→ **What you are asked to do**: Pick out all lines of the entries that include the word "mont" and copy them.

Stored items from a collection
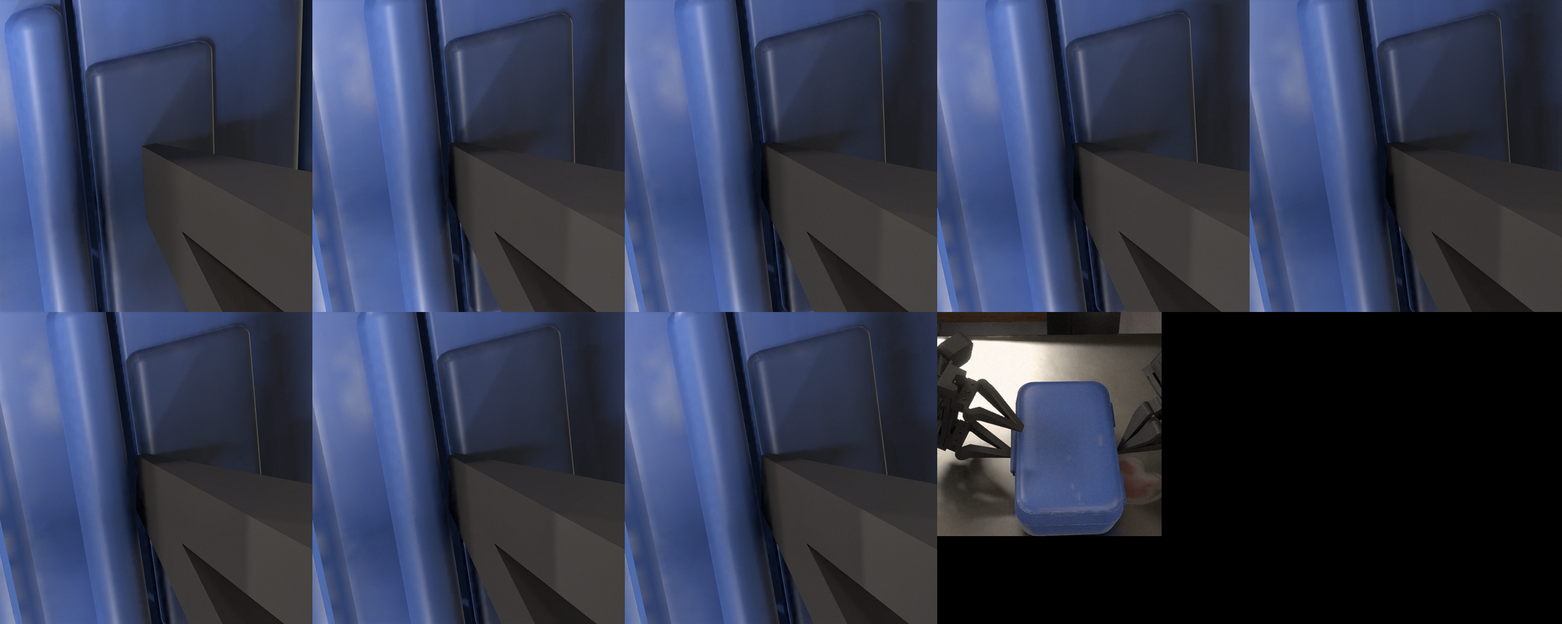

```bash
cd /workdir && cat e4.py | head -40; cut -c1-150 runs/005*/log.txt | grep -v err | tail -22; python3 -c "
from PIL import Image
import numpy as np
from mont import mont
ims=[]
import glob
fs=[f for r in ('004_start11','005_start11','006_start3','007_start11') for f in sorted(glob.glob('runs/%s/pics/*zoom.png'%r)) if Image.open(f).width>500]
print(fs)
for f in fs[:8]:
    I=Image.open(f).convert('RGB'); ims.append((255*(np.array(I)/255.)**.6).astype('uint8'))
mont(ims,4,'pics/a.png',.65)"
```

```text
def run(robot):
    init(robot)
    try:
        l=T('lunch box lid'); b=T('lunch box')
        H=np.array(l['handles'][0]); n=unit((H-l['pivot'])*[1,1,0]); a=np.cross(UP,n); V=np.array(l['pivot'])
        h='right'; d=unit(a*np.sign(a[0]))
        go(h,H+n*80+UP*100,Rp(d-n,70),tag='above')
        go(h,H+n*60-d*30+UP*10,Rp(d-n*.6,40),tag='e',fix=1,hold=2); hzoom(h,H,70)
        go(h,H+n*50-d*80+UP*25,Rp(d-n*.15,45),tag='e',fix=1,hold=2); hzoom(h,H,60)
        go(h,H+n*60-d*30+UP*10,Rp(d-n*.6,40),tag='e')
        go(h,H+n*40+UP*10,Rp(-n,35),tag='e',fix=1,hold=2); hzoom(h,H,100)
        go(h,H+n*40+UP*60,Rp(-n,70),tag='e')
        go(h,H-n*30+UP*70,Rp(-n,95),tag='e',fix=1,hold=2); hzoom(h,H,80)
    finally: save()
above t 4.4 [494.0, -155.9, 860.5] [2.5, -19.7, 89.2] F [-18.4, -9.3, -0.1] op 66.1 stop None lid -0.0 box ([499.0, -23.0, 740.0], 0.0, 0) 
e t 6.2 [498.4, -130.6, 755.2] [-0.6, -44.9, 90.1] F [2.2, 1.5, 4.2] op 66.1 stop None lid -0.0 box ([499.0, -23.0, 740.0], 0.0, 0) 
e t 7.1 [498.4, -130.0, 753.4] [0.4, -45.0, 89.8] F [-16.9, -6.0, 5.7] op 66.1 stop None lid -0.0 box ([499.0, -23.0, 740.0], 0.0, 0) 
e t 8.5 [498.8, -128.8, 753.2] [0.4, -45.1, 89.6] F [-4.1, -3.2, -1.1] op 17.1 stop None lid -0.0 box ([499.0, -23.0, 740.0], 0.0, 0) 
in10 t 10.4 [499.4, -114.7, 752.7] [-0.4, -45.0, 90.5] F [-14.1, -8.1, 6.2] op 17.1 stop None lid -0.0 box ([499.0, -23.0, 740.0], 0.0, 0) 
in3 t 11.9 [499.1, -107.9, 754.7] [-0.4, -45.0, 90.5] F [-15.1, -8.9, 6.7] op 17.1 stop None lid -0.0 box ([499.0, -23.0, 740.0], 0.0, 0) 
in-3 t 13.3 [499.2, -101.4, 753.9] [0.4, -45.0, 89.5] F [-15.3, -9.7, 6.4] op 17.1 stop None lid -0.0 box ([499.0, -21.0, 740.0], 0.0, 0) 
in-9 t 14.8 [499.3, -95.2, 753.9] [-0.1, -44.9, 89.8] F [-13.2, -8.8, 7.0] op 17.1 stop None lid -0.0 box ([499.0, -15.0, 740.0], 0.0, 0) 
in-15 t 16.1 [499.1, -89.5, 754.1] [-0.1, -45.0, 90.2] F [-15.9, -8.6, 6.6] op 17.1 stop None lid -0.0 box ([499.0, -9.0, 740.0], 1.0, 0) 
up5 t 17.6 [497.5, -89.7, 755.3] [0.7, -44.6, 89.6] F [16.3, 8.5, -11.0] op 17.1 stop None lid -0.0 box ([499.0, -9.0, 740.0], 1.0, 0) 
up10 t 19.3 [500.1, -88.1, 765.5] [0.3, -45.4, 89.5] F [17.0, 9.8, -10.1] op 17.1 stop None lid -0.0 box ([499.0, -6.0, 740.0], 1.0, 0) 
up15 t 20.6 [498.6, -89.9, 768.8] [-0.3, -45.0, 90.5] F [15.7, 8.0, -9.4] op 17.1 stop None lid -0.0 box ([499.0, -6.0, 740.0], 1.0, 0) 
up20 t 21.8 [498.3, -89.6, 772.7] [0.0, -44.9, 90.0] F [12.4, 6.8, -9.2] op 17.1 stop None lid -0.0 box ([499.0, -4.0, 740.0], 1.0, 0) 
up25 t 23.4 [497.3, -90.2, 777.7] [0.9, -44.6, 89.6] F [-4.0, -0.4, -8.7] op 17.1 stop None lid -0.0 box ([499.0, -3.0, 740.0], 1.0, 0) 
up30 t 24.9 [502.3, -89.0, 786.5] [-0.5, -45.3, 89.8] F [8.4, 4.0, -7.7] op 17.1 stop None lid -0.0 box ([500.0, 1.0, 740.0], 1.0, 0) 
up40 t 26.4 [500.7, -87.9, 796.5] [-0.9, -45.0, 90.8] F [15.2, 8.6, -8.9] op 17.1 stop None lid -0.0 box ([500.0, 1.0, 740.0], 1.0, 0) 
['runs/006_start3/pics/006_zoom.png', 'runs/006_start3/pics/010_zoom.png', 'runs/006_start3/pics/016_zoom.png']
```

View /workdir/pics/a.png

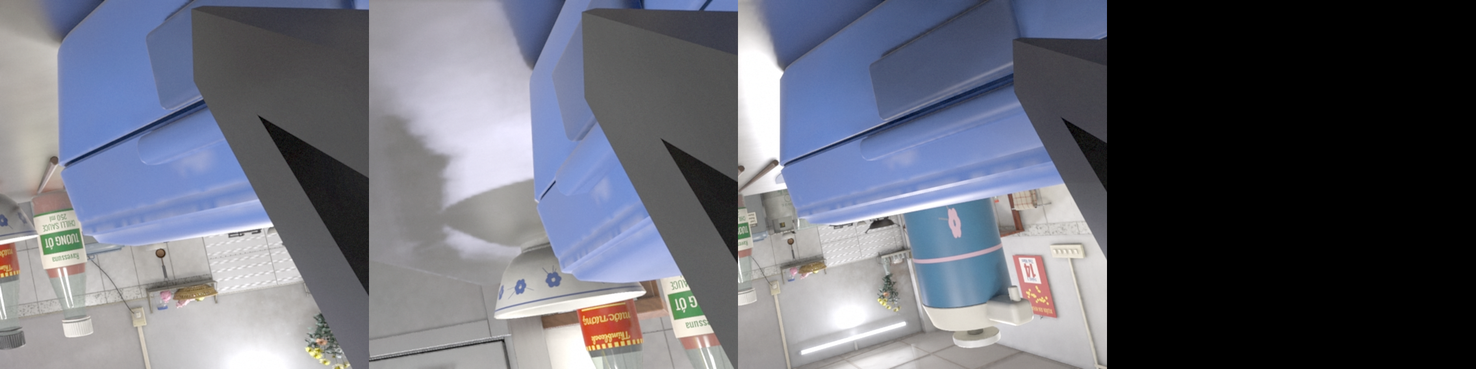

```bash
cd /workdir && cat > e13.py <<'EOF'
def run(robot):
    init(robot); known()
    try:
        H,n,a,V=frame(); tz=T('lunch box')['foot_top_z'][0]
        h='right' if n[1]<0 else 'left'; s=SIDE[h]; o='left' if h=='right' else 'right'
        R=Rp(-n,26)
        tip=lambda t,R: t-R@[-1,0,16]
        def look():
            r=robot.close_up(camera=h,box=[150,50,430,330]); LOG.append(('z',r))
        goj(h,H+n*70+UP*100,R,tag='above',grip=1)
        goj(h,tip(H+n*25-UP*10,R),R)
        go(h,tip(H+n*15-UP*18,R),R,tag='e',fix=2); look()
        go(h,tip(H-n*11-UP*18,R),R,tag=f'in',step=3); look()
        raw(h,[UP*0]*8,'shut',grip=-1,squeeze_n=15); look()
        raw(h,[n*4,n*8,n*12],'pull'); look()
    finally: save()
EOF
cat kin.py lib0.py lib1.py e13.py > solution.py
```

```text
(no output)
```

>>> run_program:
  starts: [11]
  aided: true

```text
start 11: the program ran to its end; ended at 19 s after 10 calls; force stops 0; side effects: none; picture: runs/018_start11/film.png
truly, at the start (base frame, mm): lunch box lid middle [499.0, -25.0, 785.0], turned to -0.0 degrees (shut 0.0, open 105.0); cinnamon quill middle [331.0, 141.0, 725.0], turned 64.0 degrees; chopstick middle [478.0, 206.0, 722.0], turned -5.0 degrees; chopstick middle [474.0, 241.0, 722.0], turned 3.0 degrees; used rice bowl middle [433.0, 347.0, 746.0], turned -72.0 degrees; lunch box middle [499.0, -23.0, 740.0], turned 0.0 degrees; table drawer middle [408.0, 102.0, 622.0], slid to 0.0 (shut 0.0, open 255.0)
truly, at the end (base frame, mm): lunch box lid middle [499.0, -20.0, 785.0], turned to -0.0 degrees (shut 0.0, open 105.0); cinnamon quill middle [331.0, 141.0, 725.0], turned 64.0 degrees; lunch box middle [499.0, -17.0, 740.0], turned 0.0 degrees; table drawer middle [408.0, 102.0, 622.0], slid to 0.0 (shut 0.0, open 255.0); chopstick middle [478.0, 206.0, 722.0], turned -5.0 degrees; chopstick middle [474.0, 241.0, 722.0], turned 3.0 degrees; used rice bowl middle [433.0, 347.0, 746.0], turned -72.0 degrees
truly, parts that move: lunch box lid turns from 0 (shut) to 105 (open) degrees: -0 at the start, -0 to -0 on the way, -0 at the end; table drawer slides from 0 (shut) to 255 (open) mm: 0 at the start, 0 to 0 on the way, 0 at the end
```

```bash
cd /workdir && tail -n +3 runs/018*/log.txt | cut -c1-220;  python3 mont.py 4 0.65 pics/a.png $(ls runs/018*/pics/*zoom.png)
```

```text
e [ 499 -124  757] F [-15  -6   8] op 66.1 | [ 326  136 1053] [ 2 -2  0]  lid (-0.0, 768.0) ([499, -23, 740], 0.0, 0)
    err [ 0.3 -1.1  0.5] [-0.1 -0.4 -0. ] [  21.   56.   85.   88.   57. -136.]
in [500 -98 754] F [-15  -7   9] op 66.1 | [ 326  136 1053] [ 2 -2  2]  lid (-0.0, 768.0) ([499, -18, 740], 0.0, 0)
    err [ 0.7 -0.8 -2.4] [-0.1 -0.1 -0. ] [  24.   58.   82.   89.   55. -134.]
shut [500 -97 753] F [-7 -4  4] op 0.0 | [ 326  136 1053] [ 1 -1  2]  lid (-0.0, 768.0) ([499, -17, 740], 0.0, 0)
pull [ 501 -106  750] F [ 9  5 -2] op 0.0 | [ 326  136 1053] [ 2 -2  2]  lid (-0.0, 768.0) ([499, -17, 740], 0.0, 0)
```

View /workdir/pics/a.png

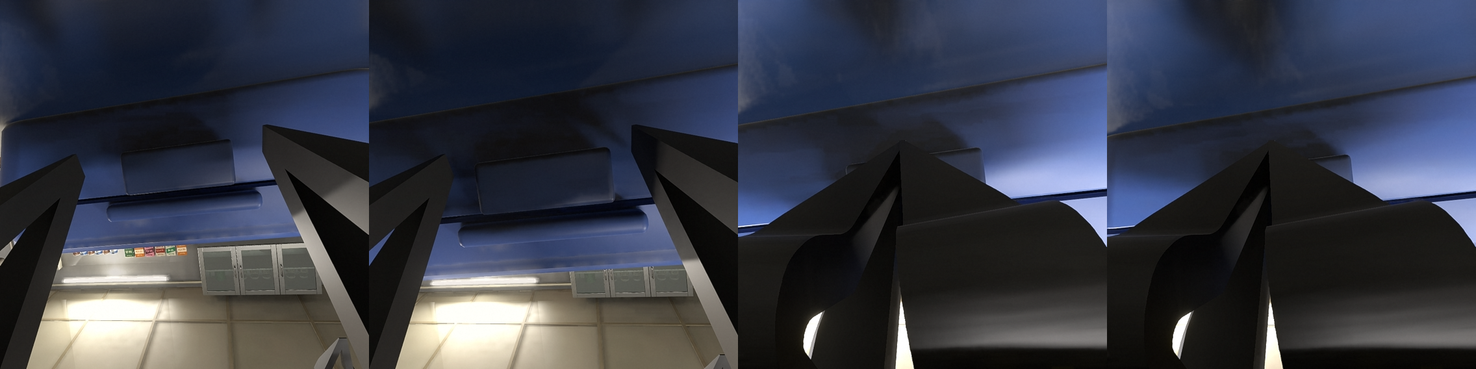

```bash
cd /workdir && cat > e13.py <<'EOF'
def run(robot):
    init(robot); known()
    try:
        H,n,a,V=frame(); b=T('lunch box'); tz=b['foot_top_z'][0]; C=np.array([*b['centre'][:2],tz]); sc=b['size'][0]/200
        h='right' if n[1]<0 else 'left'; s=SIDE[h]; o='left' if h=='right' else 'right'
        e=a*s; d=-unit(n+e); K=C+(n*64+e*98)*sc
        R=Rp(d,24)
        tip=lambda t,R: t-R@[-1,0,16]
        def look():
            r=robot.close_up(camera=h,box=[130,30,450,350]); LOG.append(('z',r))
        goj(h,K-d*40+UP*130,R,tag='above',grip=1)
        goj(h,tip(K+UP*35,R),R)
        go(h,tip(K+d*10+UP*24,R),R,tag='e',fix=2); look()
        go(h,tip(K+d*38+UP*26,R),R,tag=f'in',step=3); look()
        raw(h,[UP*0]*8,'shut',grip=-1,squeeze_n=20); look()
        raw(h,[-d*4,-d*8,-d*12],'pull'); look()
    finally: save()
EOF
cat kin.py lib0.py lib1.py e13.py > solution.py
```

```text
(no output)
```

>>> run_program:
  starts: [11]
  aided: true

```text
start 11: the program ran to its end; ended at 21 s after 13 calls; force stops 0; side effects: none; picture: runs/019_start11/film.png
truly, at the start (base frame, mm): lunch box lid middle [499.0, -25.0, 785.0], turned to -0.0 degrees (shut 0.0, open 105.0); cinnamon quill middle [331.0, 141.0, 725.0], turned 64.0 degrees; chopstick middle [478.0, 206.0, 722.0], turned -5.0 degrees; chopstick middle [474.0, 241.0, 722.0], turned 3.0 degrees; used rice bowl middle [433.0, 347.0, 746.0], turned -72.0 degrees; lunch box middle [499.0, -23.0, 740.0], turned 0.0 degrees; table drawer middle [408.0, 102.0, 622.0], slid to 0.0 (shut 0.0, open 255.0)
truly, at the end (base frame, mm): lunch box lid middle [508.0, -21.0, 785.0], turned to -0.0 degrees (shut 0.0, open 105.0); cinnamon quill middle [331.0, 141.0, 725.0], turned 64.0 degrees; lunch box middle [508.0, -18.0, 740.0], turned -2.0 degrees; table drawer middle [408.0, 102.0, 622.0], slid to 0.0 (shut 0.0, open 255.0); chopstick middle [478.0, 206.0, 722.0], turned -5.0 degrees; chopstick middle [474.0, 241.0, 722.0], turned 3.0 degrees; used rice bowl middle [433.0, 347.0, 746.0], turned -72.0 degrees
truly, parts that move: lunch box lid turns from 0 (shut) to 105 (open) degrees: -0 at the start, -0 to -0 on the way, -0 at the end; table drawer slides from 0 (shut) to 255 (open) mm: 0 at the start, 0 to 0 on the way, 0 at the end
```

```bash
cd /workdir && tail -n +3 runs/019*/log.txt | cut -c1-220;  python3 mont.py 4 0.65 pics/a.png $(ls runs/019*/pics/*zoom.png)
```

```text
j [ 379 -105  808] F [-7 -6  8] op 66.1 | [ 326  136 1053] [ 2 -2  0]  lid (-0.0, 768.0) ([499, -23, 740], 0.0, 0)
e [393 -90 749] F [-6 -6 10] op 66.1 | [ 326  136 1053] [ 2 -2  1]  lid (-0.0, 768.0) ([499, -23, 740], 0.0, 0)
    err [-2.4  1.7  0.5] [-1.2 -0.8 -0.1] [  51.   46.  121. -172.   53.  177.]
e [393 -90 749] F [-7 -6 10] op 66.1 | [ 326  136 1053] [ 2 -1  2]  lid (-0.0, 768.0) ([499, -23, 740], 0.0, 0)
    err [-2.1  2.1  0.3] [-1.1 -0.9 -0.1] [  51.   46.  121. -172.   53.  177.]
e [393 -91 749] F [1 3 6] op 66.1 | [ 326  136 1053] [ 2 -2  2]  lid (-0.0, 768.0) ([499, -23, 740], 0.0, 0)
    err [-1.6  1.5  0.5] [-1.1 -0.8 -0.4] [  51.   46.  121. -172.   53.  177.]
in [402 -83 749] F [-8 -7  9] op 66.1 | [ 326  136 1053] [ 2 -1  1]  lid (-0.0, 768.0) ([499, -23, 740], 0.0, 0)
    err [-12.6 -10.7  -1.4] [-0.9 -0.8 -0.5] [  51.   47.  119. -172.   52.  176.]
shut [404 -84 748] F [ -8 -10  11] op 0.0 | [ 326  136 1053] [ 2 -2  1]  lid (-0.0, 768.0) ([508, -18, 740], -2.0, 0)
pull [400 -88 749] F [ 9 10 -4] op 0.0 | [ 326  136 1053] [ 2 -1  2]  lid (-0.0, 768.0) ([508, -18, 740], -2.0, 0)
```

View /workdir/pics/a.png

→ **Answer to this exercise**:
from mont import mont
mont(ims,4,'pics/a.png',.65)"
cd /workdir && tail -n +3 runs/018*/log.txt | cut -c1-220;  python3 mont.py 4 0.65 pics/a.png $(ls runs/018*/pics/*zoom.png)
cd /workdir && tail -n +3 runs/019*/log.txt | cut -c1-220;  python3 mont.py 4 0.65 pics/a.png $(ls runs/019*/pics/*zoom.png)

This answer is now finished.